THE BOSTON MEDICAL AND SURGICAL JOURNAL, 190:733-42, 1924.In a dramatic and widely publicized feat in 1908, French surgeon Alexis Carrel, working at the Rockefeller Institute for Medical Research in New York City, demonstrated the relatively new technique of direct blood transfusion. To save a baby’s life, he connected the artery of a surgeon’s arm with a vein in the leg of the surgeon’s infant daughter. The method, which he and others had been developing for the past couple of years, circumvented the problem of coagulation that had long challenged blood transfusion efforts. As soon as blood is exposed to air, it begins to coagulate; directly connecting the vessels of donor and recipient avoided contact with air altogether.

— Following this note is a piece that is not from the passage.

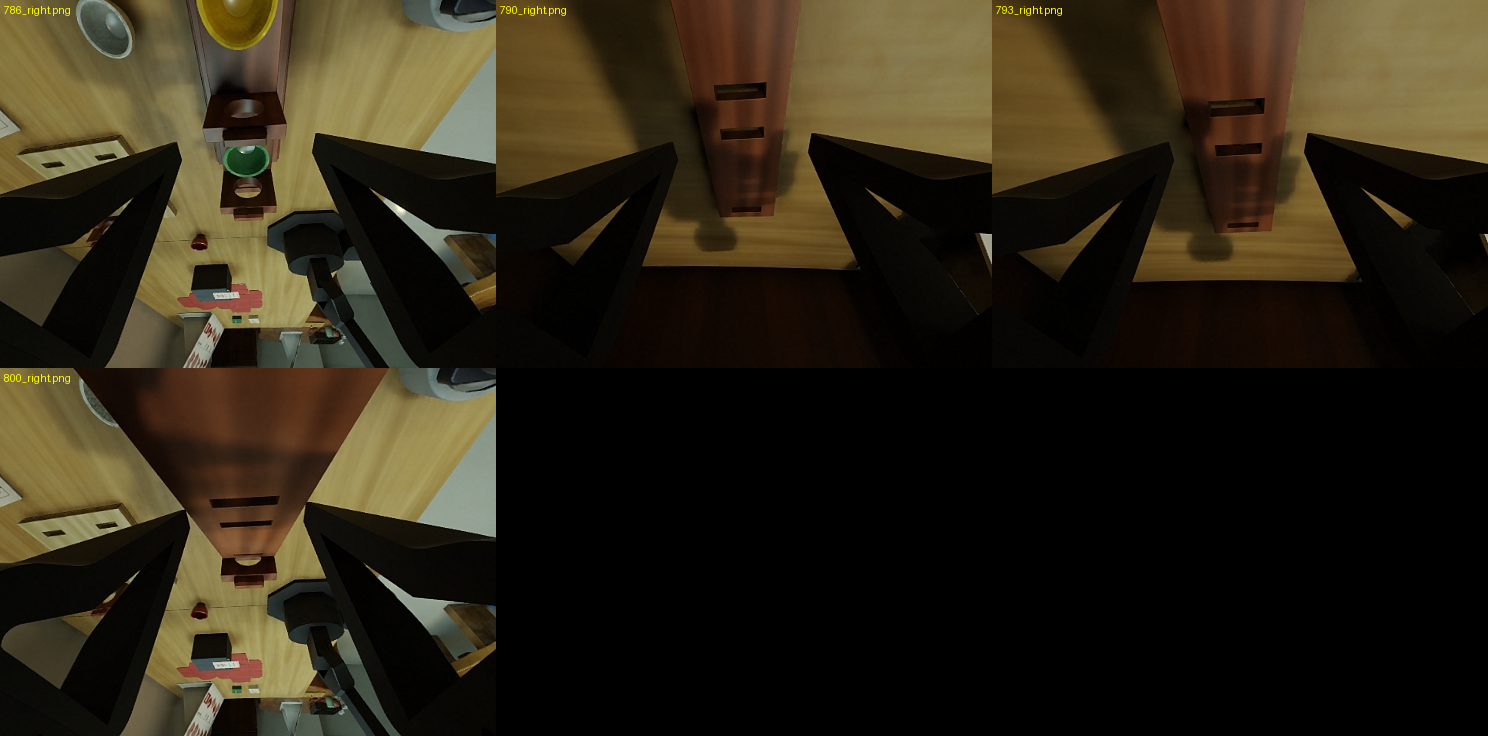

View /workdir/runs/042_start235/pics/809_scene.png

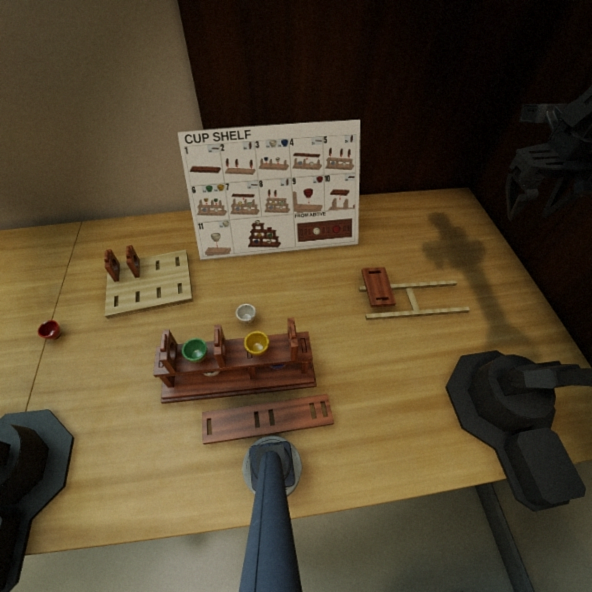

“Blood could actually flow from individual to individual and really bring people back from death itself,” says Susan Lederer, a professor of medical history and bioethics at the University of Wisconsin School of Medicine and Public Health.
But the technique required great skill, limiting its implementation to only the most accomplished surgeons, such as transfusion pioneer George Washington Crile, who was one of the first to adapt Carrel’s techniques at the St. Alexis Hospital in Cleveland. Among transfusion practitioners, there was a push to discover a compound that could prevent coagulation enough to support indirect transfusion, without causing excessive bleeding or introducing toxins to the blood.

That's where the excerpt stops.